Sbarchi. Giro d’affari da 4,2 miliardi per la criminalità organizzata. Gli sbarchi di oltre 700 mila migranti nelle coste italiane hanno generato un guadagno illecito pari a ben 4,2 miliardi di euro con un incremento di oltre 300 punti percentuali nel triennio 2014-2016 rispetto al triennio precedente. La criminalità organizzata italiana, ha concesso ai gruppi criminali trasnazionali, con in testa le organizzazioni cinesi, magrebine, nigeriane e albanesi, di poter gestire l’intera filiera del traffico degli esseri umani. In cambio del denaro per il trasferimento e i servizi annessi, spesso anticipato dal trafficante, i migranti sono totalmente asserviti alle organizzazioni criminali almeno fino all’estinzione del debito contratto.

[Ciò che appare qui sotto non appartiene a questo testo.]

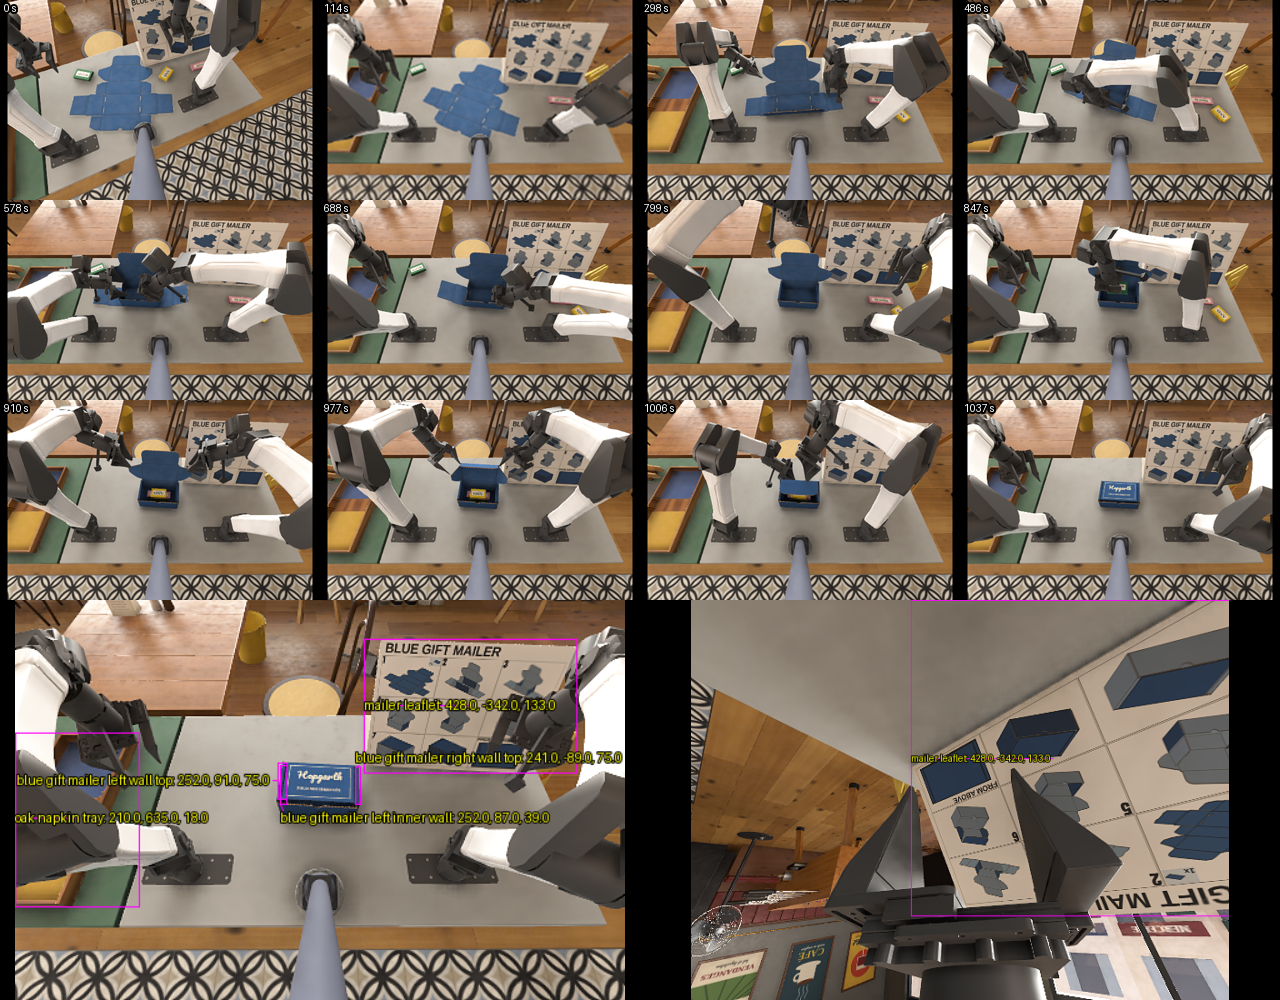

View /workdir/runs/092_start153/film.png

Il placet di ‘ndrangheta, mafia, camorra e sacra corona unita avviene per alcuni motivi prioritari. In primo luogo, la concessione dei sodalizi criminali italiani, ‘ndrangheta in testa, alle organizzazioni di trafficanti di esseri umani ottiene il beneficio di una “complicità criminale organizzativa” di queste ultime nel mercato degli stupefacenti il cui giro d’affari è, senza alcun dubbio, più remunerativo dell’arrivo dei clandestini. In secondo luogo, perché la criminalità organizzata italiana può ottenere elevati guadagni da appalti e subappalti, vinti al ribasso, potendo disporre di un esercito di lavoratori a basso costo.